Does philosophy demand from us insubordination, the rejection of the laws and disobedience to the imperator? Does it condemn us to participate in the general bloodshed?
Philosophy lends no justification to the reign of the endless chain of usurpers, so how could it justify each law and decision made by them? This truth is plain to see for everyone.
Does philosophy, then, require great courage and strength? It cannot ask what cannot be provided by the listener, for then it would be merely fiction and lies.
[...]
Look for those in your surroundings who seem most inclined to assume joint responsibility for the common good, regardless of descent or creed. Common work and public duty are the best opportunities to open other people`s eyes to the undeniable truth. Do not forget for one moment how easily a lifetime`s achievements are blown away; never cease to strive for a wider and a deeper communion.
[...]
The path of the true philosopher may be perilous, but never uncautious. Embarking on it, one sheds off the traits of the coward, but also those of the man who desires martyrdom.
 
Seventh Instalment - The Legend of a Catharian Saint

[FONT=&quot]St Terentius[/FONT]​

(from: Legenda Sanctorum Ecclesiae Christianae Catharae)

Terentius was born in Casae Nigrae sometime between 228 and 232 AD as the second son of one Apuleius, whose Berber kin had acquired Roman citizenship at least two generations prior to the Antonine reforms due to a forefather`s service in the Roman military, and among whom there were many skilled stonemasons. Terentius` grandfather had apparently served in the Legio III Augusta as a miles immunis academicus due to his skills and fulfilled important functions as an engineer in military constructions. Terentius` father, Apuleius, had acquired great amounts of knowledge as well as good connections and start-up capital from his father and operated a construction business. His family was known to be loyal, law-abiding, conscientious and active citizens. He also converted to Christianity as the first one among his kin.

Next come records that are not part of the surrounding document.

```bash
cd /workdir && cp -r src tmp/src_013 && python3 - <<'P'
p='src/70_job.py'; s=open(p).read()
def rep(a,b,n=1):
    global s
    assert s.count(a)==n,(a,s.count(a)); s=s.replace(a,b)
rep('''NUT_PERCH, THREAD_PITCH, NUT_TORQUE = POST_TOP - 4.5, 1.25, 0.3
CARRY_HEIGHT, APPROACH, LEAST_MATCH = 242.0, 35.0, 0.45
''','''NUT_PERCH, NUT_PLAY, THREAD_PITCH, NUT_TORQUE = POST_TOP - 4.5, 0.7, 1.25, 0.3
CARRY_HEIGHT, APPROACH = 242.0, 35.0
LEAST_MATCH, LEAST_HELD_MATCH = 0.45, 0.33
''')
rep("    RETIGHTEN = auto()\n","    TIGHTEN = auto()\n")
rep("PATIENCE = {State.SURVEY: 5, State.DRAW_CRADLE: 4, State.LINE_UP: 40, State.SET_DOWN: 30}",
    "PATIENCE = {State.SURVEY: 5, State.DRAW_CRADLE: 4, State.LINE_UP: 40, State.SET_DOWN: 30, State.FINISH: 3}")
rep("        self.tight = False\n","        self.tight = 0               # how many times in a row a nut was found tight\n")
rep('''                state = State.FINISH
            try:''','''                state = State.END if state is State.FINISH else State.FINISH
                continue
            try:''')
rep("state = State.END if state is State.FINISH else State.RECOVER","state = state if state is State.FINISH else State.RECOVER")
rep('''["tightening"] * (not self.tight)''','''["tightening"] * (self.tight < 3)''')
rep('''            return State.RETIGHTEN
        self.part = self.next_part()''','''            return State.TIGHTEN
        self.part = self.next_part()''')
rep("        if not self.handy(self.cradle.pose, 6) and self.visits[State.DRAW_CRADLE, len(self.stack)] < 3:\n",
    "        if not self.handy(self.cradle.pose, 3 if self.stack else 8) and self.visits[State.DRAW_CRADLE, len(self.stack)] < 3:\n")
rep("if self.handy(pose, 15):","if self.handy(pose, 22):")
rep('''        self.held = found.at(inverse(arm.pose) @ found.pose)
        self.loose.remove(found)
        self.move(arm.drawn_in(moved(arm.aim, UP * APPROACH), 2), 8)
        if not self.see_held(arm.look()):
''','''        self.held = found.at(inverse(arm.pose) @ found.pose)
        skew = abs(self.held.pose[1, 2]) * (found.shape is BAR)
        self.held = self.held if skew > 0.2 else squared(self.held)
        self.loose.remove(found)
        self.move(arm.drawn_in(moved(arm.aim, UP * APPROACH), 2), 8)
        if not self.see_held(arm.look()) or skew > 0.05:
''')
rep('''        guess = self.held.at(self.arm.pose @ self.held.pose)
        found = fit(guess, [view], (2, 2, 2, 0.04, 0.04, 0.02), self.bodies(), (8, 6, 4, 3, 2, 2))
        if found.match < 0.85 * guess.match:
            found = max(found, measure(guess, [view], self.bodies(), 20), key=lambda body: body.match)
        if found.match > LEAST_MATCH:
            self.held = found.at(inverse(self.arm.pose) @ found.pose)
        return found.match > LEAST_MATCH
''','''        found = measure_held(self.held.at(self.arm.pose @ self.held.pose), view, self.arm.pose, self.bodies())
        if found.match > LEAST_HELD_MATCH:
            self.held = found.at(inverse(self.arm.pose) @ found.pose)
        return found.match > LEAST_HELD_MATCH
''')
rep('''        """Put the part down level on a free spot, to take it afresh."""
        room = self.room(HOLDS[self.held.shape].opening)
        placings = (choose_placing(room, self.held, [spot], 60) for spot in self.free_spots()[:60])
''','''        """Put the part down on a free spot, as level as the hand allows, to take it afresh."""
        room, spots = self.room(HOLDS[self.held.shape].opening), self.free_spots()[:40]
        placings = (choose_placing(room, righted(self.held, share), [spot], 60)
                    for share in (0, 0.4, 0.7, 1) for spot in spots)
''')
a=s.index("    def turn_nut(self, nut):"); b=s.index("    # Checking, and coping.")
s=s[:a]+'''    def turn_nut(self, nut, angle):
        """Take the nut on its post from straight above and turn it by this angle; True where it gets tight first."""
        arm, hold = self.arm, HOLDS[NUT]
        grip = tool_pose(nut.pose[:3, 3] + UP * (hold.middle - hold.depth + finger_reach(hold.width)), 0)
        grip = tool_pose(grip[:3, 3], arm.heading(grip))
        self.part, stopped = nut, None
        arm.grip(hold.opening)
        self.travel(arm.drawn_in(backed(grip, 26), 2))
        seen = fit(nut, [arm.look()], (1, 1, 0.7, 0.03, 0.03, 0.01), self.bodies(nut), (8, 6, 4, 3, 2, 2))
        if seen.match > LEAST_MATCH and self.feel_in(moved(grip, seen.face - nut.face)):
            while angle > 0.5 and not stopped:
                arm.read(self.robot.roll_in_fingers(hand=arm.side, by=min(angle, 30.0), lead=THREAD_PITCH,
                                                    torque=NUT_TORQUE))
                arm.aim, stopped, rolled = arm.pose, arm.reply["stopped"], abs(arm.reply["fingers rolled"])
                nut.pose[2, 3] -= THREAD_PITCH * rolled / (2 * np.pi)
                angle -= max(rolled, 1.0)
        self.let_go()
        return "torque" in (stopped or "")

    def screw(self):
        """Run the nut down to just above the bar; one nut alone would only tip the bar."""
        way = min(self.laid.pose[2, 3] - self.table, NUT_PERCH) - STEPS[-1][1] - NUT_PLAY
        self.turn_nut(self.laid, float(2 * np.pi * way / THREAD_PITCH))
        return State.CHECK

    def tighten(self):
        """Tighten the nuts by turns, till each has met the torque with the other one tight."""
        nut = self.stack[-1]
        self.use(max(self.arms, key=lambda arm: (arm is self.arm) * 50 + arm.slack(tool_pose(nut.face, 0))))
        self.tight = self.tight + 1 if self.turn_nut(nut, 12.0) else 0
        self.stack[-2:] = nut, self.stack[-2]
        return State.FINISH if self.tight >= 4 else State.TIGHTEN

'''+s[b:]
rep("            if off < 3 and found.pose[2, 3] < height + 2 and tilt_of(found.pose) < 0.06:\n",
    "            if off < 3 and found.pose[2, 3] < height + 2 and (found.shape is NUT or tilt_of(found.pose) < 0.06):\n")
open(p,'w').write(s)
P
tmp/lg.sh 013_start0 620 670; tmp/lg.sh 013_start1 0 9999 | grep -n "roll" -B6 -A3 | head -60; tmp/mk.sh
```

Terentius was thus educated by his father in the spirit of the Lord, and there are accounts of the young Terentius showing outstanding virtue at a very young age already, defending weaker children and praising the Lord with words and charitable deeds.


As his elder brother inherited the family business, Terentius, upon coming of age, went to a distant relative in Carthage, who was old and had no sons, to learn his craft and follow in his footsteps.


In Carthage, Terentius attended the religious services of the Presbyter Novatus and witnessed the harassment and martyrdom of many members of his community because they refused to sacrifice to the pagan gods when Emperor Decius required proof of such action from every citizen of the empire. Terentius followed Novatus` view that Decian persecution and plague shortly after Rome`s 1000th birthday were signs of a nearing final battle between the forces of God and those of the devil and his worldly Roman puppets, which would bring the end of the Old Order and the erection of a Glorious New World ruled by the Father, the Son, and the Holy Ghost in communion with all the saints.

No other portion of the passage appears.